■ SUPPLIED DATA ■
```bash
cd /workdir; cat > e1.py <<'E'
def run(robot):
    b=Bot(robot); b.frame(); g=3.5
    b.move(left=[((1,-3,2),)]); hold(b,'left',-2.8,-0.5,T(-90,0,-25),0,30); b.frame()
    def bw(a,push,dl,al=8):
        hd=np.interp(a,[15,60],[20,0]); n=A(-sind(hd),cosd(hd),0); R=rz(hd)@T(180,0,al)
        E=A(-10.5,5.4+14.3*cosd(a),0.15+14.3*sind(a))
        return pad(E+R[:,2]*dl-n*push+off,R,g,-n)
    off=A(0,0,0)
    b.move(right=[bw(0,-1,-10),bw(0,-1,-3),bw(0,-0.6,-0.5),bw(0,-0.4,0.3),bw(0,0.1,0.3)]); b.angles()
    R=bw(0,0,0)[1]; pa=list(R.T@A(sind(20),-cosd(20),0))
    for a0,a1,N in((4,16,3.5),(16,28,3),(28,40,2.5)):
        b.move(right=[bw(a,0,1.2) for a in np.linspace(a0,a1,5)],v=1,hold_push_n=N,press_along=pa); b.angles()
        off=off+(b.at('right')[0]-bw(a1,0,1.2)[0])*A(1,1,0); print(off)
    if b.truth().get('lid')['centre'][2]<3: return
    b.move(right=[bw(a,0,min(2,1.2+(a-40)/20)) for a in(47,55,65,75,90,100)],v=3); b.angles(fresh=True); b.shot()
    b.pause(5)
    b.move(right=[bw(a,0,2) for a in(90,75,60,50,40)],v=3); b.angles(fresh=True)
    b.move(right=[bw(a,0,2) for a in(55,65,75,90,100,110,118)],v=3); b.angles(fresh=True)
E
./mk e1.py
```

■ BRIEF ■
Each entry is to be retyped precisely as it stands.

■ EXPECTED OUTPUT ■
```bash
cd /workdir; cat > e1.py <<'E'
def run(robot):
    b=Bot(robot); b.frame(); g=3.5
    b.move(left=[((1,-3,2),)]); hold(b,'left',-2.8,-0.5,T(-90,0,-25),0,30); b.frame()
    def bw(a,push,dl,al=8):
        hd=np.interp(a,[15,60],[20,0]); n=A(-sind(hd),cosd(hd),0); R=rz(hd)@T(180,0,al)
        E=A(-10.5,5.4+14.3*cosd(a),0.15+14.3*sind(a))
        return pad(E+R[:,2]*dl-n*push+off,R,g,-n)
    off=A(0,0,0)
    b.move(right=[bw(0,-1,-10),bw(0,-1,-3),bw(0,-0.6,-0.5),bw(0,-0.4,0.3),bw(0,0.1,0.3)]); b.angles()
    R=bw(0,0,0)[1]; pa=list(R.T@A(sind(20),-cosd(20),0))
    for a0,a1,N in((4,16,3.5),(16,28,3),(28,40,2.5)):
        b.move(right=[bw(a,0,1.2) for a in np.linspace(a0,a1,5)],v=1,hold_push_n=N,press_along=pa); b.angles()
        off=off+(b.at('right')[0]-bw(a1,0,1.2)[0])*A(1,1,0); print(off)
    if b.truth().get('lid')['centre'][2]<3: return
    b.move(right=[bw(a,0,min(2,1.2+(a-40)/20)) for a in(47,55,65,75,90,100)],v=3); b.angles(fresh=True); b.shot()
    b.pause(5)
    b.move(right=[bw(a,0,2) for a in(90,75,60,50,40)],v=3); b.angles(fresh=True)
    b.move(right=[bw(a,0,2) for a in(55,65,75,90,100,110,118)],v=3); b.angles(fresh=True)
E
./mk e1.py
```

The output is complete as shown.